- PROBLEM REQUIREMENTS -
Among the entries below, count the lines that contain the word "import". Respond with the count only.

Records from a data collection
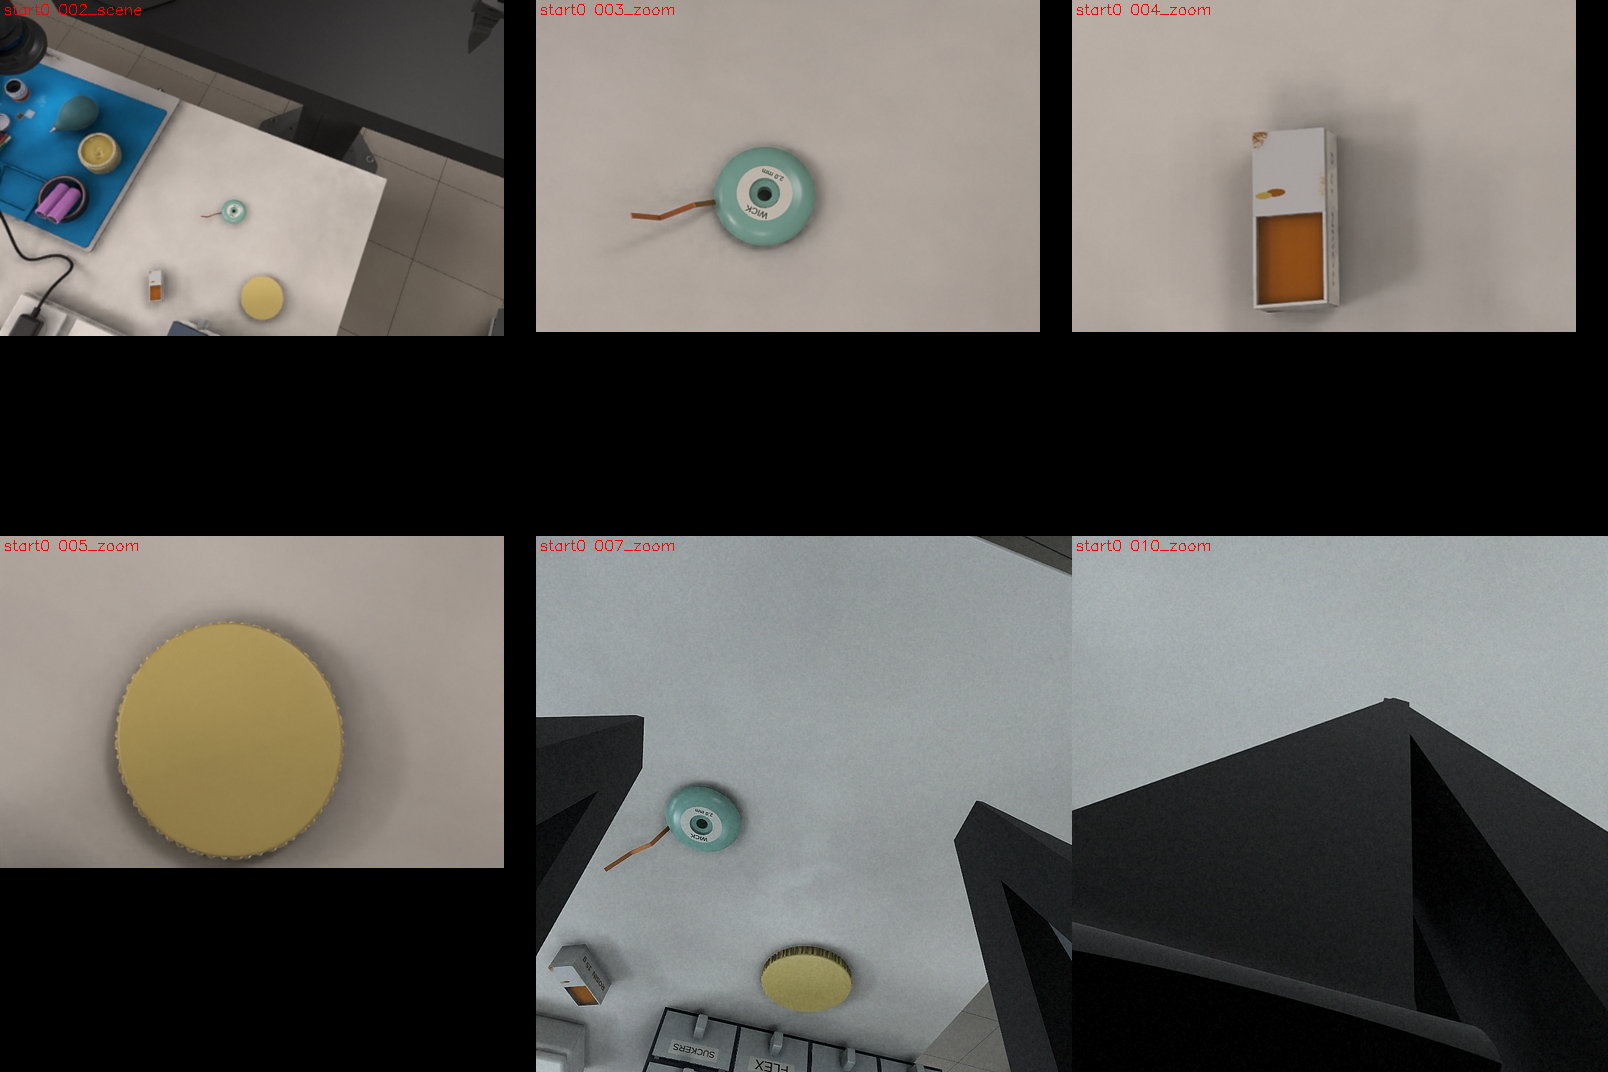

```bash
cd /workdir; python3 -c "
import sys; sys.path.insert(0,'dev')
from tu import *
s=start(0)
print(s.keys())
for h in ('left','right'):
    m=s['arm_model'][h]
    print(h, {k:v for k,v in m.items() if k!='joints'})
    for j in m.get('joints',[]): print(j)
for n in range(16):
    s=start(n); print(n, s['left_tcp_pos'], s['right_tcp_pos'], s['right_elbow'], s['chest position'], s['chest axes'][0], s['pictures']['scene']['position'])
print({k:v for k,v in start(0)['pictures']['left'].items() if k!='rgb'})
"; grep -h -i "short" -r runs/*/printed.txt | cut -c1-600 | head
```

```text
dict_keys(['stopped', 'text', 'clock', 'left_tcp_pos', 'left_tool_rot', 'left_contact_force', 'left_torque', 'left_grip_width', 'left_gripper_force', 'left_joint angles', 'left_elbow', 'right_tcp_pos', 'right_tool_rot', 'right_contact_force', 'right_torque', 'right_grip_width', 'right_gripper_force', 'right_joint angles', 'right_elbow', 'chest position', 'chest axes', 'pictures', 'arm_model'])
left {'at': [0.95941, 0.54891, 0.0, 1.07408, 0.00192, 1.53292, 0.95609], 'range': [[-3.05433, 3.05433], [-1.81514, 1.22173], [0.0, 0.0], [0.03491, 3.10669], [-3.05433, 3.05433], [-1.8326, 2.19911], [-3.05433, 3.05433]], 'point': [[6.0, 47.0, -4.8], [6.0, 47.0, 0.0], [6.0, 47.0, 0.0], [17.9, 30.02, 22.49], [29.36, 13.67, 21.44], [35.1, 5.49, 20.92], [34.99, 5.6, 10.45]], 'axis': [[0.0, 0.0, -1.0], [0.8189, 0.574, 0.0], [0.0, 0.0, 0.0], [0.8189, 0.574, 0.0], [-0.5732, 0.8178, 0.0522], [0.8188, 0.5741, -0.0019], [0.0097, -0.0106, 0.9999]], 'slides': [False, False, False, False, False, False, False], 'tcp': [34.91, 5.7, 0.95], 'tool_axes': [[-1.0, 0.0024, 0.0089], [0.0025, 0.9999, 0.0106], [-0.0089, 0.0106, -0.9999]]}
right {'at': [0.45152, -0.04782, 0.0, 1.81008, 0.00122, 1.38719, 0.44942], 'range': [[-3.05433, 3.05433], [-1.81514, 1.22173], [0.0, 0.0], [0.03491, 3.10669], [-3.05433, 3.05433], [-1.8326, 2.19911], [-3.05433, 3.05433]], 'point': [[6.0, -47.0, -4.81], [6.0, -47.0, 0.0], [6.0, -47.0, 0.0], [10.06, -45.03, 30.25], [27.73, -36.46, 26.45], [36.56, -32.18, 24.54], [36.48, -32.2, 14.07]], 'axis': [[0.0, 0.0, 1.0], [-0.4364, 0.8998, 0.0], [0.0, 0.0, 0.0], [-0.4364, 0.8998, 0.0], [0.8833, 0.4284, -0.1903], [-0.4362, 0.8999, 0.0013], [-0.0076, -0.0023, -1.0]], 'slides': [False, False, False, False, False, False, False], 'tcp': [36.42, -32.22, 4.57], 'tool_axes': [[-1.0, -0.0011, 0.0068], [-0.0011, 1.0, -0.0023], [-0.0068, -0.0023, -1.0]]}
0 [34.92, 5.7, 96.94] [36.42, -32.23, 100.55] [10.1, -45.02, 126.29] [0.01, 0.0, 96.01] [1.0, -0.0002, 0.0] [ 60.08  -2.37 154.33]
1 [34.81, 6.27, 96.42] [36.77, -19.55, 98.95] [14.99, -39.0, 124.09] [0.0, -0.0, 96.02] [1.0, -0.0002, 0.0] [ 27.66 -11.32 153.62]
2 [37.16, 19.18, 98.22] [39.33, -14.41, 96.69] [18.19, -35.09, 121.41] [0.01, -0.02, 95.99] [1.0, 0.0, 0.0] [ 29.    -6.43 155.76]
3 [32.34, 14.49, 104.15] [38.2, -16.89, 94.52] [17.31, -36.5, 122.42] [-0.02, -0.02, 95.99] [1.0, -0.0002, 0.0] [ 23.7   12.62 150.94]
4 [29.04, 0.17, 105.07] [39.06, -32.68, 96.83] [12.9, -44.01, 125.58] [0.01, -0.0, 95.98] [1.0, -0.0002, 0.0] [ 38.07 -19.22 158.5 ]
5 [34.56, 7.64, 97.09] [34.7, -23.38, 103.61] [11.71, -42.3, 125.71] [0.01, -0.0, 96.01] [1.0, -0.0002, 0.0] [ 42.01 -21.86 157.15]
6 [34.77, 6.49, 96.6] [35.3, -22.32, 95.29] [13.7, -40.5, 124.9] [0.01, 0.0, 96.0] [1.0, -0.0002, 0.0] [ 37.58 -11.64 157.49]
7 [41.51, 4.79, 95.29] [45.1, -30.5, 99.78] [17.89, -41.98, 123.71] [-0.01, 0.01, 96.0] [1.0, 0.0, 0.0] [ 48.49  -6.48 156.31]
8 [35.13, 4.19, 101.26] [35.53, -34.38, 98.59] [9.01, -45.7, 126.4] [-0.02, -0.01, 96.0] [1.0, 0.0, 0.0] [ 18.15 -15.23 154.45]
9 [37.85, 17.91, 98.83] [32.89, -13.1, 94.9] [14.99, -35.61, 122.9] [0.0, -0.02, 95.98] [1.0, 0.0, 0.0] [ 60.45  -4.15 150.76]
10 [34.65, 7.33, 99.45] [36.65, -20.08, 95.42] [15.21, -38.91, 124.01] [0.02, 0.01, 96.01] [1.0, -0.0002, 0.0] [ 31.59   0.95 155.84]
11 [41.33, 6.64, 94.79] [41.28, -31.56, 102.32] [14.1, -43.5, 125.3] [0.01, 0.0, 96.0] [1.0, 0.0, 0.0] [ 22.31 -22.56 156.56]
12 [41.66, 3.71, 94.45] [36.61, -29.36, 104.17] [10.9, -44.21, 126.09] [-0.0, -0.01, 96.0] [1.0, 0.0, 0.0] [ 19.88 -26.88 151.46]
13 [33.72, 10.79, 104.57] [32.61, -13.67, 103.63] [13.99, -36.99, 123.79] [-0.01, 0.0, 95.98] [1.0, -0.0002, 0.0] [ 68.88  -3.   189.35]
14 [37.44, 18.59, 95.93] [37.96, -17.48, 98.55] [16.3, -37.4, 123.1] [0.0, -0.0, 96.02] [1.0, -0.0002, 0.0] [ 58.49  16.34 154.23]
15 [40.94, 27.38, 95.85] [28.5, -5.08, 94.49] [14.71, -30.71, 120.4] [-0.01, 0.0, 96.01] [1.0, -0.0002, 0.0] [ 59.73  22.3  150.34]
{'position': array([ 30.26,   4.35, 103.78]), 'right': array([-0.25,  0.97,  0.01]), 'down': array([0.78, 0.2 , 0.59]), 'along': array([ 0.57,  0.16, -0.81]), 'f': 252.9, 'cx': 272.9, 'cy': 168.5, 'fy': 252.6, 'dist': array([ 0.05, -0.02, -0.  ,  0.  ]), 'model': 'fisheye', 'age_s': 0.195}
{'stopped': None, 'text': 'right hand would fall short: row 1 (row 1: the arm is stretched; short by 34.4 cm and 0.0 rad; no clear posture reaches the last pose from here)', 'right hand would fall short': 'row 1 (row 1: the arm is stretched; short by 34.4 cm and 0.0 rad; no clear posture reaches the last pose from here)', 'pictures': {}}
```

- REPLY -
2